Fitch attributes Luxembourg’s AAA rating to the country’s resilience to the shock of the COVID-19 pandemic. Luxembourg’s economic structure and its relatively low proportion of “in contact services”, as well as the broad support provided by the government to businesses and households impacted by restrictions, made it possible for the country to overcome the crisis with a strong economic performance. Its real GDP had already returned to pre-pandemic levels in the fourth quarter of 2020, and Fitch foresees a GDP growth of 4.6% in 2021, 3% in 2022 and 2.3% in 2023. The agency also predicts that the government deficit will fall to -2.3% of GDP in 2021 and be no more than -0.8% two years later.

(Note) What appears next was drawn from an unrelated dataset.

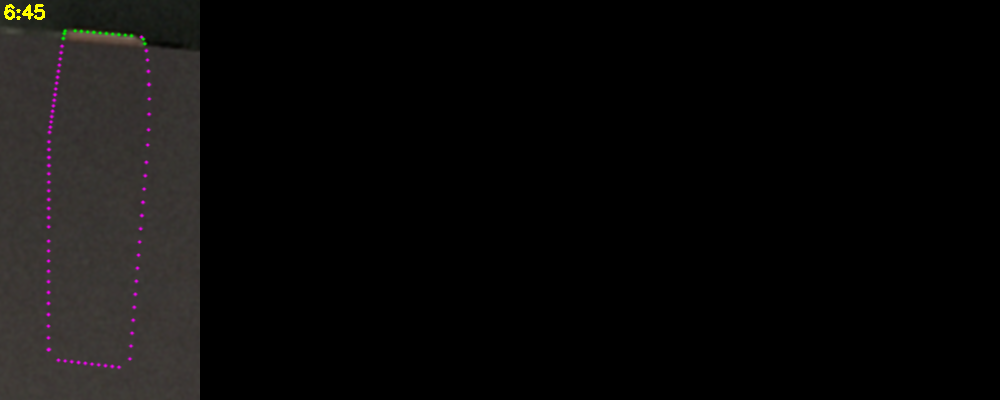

The comfortable budgetary situation established in the years preceding the crisis, as well as the exceptionally high income per capita, made it possible for the country to implement a robust economic response to the pandemic while maintaining stable fundamentals.
Stable public debt
Public finances are central for the AAA rating, and although Fitch predicts an increase of Luxembourg’s public debt from 24.9% of GDP in 2020 to 28.3% in 2023, the debt ratio would remain the lowest among its AAA-rated peers and well below the AAA median of 44%. The soundness of Luxembourg’s finances is also an additional safety cushion against a possible increase in expenditure linked to aging over the coming decades.
“Fitch’s rating underlines the importance of sound public finances for a small country like ours,” comments Minister of Finance Pierre Gramegna. “It forms the basis for meeting the challenges of the years to come and enables us to fight back against the economic and social consequences of the pandemic. Our debt ratio is among the lowest among the AAA rated countries and I am convinced that by pursuing a prudent and balanced approach on the budgetary plan, Luxembourg will be able to face the future serenely.”